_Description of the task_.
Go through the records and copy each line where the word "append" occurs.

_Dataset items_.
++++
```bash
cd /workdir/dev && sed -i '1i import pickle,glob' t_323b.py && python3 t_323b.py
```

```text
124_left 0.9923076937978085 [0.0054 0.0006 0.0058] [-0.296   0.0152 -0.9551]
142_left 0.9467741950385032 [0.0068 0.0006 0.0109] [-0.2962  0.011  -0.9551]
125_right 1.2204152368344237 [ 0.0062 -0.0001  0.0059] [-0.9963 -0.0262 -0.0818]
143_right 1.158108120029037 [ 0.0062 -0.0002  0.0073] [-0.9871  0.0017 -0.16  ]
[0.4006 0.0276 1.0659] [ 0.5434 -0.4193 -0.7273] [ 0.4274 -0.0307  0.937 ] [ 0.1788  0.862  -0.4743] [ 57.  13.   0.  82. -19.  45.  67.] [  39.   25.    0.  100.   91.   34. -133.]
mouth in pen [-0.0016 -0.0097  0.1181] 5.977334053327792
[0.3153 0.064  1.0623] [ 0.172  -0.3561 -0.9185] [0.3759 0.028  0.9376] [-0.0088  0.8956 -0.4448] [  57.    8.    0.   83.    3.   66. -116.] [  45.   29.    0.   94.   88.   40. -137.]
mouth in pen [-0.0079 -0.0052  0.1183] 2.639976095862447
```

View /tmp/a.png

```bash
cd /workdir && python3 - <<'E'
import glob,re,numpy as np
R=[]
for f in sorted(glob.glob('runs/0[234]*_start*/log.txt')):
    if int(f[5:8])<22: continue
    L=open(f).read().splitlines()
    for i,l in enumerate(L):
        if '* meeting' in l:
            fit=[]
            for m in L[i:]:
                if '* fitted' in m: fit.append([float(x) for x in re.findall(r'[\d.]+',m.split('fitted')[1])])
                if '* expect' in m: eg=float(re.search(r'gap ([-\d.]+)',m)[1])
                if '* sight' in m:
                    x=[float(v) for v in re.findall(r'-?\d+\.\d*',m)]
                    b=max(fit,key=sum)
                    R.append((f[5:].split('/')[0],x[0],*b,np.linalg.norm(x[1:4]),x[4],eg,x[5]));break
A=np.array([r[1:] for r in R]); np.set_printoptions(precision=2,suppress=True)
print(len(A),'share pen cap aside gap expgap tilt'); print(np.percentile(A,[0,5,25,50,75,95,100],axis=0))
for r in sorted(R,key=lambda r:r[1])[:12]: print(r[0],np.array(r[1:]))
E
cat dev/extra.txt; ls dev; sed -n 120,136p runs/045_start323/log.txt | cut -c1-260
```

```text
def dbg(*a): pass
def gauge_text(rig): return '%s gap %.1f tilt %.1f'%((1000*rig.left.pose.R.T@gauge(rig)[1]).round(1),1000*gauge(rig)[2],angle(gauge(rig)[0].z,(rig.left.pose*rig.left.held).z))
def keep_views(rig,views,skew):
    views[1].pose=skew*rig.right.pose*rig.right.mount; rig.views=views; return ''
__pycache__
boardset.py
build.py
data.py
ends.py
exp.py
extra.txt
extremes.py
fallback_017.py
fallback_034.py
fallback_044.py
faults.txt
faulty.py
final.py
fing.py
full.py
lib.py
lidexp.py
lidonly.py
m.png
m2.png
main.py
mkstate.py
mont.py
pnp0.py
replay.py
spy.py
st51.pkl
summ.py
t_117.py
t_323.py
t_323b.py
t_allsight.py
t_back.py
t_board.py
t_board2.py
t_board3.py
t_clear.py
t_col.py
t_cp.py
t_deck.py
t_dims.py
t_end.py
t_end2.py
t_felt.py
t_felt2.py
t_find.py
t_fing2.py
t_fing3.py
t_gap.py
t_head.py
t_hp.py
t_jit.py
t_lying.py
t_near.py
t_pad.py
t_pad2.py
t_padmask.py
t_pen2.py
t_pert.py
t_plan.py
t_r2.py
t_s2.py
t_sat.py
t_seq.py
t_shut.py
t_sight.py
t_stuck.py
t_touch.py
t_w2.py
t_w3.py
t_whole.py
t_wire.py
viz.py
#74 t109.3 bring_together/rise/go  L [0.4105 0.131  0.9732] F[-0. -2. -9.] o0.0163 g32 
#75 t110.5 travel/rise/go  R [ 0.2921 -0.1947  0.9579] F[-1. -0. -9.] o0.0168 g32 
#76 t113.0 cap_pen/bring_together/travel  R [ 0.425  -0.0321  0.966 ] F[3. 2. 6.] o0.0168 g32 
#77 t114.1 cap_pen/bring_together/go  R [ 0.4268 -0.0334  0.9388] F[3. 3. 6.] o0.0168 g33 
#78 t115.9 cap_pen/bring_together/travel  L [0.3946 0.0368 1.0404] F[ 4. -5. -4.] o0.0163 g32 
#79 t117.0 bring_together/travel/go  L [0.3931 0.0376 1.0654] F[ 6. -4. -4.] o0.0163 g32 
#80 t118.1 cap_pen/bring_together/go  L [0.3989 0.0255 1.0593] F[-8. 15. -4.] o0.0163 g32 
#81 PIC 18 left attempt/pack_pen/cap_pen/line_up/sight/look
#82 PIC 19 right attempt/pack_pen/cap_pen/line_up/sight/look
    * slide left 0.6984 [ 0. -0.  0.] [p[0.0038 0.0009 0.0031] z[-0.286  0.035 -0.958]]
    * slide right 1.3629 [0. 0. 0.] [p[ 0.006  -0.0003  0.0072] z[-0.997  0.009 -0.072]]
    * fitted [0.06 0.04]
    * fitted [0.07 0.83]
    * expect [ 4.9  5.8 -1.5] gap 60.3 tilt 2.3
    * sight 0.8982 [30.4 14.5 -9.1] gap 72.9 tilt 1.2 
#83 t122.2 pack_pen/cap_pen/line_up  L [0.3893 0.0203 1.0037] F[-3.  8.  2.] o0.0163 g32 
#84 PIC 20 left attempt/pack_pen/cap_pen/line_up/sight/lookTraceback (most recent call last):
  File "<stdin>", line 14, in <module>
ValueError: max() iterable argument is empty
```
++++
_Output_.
                if '* fitted' in m: fit.append([float(x) for x in re.findall(r'[\d.]+',m.split('fitted')[1])])
                    R.append((f[5:].split('/')[0],x[0],*b,np.linalg.norm(x[1:4]),x[4],eg,x[5]));break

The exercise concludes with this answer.